New Video By Bruce Sudano “In Shadowland”

Press play on “In Shadowland,” the newest clip from pop-rock singer-songwriter Bruce Sudano, and within thirty seconds, you’ll know you’re looking at a work of art. Every detail in the video has been thoughtfully considered, each shot is carefully composed, and each scene is cleverly arranged. As is often true in the very best music videos, there’s a play of color, light, shape, and perspective that’s absolutely singular. The peculiar magic of the video is contained in the small things: the silhouette of a woman against a pink and white tower block, the geometric shape of her single earring, the shadow of a potted fern in a patch of angled sunlight, the slow closing of a shutter. It’s all hypnotic, hushed, a secret language whispered to the viewer that becomes clearer as the video’s narrative unfolds.

And it isn’t even the spectacular stuff. There are hints of it in the first few moments of “In Shadowland,” but they won’t prepare you for the truly astounding, mesmerizing special effects generated by VFX-3D wizard Claudio Bellini. Director Furio Ganz has matched Bruce Sudano’s music with images that are simultaneously psychedelic and intimate and find a middle ground between the personal and the cosmic. They’re calling the clip “illusionary,” and it won’t take long for you to know exactly what they mean by that.
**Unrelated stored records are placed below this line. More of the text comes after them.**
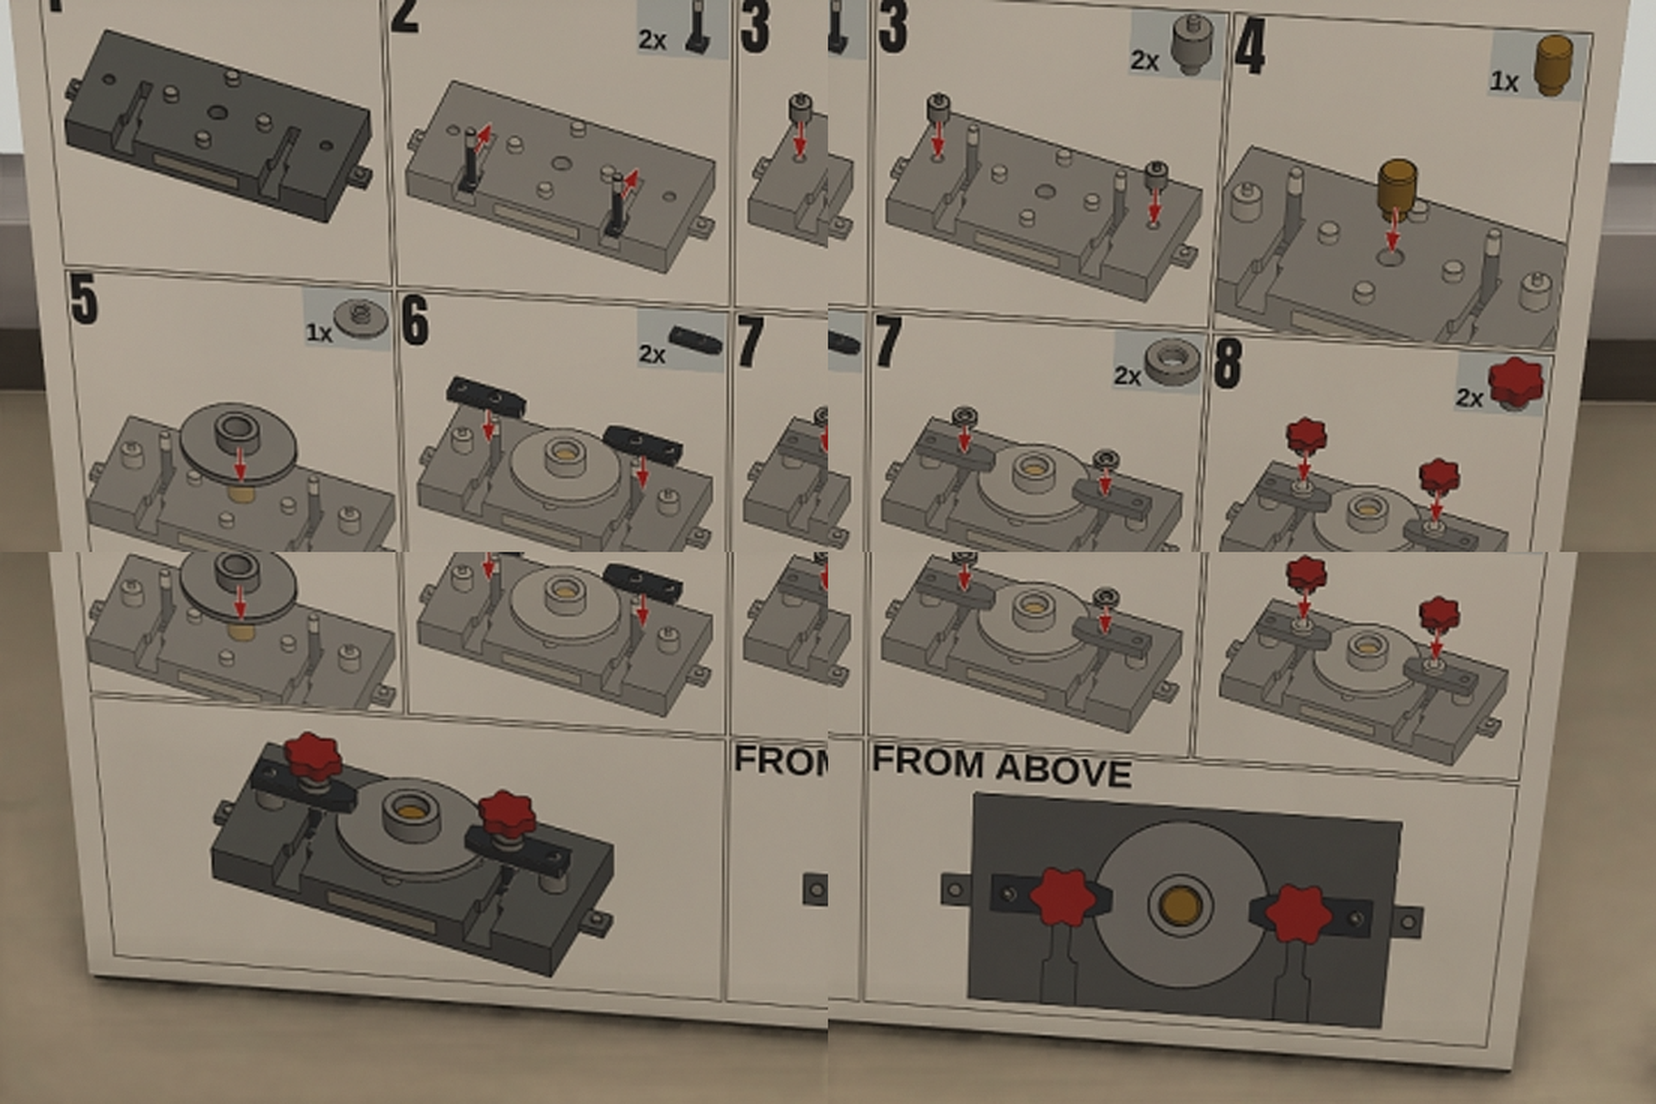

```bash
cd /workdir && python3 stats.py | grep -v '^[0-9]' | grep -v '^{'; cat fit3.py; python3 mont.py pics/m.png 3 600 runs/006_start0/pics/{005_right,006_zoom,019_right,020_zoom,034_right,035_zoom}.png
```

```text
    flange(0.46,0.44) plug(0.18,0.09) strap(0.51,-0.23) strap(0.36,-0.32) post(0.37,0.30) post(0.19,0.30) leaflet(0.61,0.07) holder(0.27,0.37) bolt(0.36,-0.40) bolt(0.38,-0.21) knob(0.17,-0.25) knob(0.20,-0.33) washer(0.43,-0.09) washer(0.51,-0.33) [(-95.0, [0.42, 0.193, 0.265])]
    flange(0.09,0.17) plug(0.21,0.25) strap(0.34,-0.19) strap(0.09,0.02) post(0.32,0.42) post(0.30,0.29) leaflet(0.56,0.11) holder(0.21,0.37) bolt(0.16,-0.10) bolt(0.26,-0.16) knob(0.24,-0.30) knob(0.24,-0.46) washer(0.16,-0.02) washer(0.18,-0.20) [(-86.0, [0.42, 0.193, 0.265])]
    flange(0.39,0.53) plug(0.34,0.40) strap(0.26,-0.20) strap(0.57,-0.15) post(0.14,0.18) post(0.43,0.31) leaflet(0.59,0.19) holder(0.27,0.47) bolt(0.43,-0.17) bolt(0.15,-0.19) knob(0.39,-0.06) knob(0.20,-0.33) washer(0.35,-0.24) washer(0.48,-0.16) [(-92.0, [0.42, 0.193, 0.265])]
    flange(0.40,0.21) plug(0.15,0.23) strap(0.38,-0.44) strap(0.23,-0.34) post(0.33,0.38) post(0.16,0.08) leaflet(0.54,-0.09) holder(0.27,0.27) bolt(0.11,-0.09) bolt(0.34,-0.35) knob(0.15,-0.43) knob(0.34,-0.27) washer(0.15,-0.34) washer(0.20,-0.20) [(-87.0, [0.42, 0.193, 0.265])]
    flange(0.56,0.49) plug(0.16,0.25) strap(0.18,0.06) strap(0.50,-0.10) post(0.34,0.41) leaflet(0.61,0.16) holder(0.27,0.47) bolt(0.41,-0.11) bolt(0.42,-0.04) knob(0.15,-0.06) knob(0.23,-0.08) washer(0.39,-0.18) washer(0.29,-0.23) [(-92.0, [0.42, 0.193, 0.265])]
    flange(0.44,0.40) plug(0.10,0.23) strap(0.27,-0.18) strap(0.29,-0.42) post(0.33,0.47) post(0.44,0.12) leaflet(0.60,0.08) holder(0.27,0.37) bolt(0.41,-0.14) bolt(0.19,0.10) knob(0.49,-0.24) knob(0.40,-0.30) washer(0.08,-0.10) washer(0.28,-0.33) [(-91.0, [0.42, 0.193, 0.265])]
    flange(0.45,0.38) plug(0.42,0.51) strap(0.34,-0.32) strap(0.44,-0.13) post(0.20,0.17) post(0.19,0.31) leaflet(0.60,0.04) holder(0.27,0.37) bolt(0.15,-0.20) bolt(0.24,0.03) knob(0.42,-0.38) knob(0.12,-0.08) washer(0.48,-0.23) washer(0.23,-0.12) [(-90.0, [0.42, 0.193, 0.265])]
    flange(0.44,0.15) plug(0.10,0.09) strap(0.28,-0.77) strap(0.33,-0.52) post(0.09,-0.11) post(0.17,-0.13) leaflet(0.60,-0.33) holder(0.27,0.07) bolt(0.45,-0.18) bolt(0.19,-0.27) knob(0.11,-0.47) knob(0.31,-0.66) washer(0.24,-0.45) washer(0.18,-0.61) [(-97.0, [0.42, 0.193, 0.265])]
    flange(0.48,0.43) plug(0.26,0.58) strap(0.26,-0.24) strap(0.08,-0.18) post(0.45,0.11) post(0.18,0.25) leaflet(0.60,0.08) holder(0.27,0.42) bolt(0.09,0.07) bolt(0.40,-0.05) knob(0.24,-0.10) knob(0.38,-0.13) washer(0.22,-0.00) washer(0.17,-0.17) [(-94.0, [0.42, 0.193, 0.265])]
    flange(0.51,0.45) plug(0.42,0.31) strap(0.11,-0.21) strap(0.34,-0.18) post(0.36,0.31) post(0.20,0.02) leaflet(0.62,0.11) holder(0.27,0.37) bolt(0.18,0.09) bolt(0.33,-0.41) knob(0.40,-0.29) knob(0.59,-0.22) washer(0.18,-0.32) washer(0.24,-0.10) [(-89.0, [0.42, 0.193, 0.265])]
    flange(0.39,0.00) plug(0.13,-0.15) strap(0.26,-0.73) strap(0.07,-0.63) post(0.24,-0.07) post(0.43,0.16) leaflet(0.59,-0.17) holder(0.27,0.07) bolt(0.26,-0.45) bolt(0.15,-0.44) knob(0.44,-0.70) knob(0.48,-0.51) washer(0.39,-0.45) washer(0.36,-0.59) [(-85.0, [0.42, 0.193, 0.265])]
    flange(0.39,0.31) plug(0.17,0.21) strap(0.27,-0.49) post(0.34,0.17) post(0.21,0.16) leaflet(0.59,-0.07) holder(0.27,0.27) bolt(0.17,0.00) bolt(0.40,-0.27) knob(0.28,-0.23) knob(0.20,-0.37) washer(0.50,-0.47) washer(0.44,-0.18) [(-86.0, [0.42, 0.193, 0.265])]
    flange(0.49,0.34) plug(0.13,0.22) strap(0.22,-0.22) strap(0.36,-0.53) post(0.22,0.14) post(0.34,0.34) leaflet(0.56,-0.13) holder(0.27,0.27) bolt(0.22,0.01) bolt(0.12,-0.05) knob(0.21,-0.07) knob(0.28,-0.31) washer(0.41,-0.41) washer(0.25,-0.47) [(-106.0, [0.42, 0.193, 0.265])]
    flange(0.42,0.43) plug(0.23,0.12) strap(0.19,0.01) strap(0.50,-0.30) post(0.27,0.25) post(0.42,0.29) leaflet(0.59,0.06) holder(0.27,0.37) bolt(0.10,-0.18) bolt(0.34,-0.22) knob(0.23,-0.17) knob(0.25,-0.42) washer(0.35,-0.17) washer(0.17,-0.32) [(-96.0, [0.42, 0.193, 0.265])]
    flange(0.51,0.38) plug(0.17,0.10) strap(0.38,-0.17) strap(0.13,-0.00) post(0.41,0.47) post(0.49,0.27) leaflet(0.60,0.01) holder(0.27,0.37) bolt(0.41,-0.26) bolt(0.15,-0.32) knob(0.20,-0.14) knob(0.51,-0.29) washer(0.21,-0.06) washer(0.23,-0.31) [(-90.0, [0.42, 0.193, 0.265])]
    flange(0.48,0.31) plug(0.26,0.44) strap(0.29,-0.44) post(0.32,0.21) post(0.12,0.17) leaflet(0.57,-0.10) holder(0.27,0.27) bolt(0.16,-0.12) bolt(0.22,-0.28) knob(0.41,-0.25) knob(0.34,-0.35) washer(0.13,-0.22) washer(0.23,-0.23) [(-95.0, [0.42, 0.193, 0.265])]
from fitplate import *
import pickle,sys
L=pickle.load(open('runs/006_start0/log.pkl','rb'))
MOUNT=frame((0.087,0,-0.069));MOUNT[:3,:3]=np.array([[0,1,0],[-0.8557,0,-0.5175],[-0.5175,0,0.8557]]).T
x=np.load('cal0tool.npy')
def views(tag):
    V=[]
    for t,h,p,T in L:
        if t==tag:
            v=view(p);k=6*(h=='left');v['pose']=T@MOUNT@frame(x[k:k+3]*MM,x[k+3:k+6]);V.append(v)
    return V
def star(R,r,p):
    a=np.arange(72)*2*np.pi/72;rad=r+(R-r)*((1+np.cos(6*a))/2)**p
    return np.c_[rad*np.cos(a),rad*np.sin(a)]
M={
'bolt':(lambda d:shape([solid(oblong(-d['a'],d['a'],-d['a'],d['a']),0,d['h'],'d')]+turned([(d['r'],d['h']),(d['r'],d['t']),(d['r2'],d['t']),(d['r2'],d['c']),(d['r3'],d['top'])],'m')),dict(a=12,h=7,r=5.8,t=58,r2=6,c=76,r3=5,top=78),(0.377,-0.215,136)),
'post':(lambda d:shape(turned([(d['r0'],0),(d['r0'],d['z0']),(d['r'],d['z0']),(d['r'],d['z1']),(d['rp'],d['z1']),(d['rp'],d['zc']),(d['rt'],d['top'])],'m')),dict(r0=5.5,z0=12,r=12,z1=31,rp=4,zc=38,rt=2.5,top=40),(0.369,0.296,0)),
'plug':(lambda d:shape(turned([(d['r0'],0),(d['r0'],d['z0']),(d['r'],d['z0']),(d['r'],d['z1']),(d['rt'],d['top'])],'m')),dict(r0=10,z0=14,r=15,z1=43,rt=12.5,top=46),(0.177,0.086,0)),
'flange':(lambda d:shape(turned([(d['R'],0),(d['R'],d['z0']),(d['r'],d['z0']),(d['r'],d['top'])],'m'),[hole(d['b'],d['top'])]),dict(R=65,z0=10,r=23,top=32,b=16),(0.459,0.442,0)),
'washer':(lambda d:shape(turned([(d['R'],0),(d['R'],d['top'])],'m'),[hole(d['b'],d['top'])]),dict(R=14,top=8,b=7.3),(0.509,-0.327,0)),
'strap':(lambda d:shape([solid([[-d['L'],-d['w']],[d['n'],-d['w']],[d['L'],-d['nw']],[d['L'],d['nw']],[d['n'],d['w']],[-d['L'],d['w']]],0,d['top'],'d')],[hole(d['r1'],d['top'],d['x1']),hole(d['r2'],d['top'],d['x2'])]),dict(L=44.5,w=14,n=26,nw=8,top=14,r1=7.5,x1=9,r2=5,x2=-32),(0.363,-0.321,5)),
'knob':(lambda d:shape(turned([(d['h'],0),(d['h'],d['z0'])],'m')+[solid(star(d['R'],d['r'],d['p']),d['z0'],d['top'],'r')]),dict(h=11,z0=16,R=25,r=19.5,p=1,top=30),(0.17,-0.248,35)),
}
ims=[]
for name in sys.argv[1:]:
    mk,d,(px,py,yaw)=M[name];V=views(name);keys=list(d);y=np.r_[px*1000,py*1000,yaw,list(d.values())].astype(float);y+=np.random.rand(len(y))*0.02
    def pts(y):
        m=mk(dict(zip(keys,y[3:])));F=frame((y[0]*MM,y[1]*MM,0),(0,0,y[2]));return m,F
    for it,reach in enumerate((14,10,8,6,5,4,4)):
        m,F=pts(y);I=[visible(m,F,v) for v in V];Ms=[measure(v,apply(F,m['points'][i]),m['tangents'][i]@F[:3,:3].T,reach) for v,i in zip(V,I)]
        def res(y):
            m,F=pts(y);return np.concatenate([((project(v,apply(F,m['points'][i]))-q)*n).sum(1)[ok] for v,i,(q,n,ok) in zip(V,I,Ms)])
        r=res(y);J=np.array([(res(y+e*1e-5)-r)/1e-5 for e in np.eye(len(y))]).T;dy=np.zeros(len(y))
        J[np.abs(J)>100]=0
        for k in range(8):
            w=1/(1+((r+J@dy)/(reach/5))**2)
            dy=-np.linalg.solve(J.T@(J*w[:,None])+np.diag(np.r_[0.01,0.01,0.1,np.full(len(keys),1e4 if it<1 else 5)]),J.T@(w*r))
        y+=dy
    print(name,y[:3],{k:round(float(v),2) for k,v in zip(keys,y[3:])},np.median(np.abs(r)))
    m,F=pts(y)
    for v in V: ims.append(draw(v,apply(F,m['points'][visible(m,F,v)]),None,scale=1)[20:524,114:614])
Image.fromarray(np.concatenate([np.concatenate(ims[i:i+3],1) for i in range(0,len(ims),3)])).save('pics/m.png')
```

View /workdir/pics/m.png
In its intricacy, depth, intelligence, strange radiance, and infinite replayability, the video is a perfect match for the song. Longtime fans know that Bruce Sudano has always been ambitious – he’s a master soundscaper – but with “In Shadowland,” he’s outdone himself. Everything about the song is designed to draw the listener in deeper: the hushed quality of Sudano’s vocals, the enveloping thrum of his guitar, the preternatural balance of the arrangement, and the intriguing lyrics. As a teaser for his upcoming album Ode To A Nightingale, it’s hard to imagine anything better.

Sudano only appears on the screen of a cellphone in the “In Shadowland” video — but that phone has some astonishing capabilities, and it’s strongly implied that he’s the reason for that. Venetian-born film actress Maria Roveran [Small Homeland, Resina] is the possessor of that cellphone, and the camera follows her as she races from a city street to a country meadow. There, the phone in her hands becomes the carrier of an otherworldly message — one that takes a bizarre and beautiful shape in the sky overhead and threatens to overwhelm her with wonder.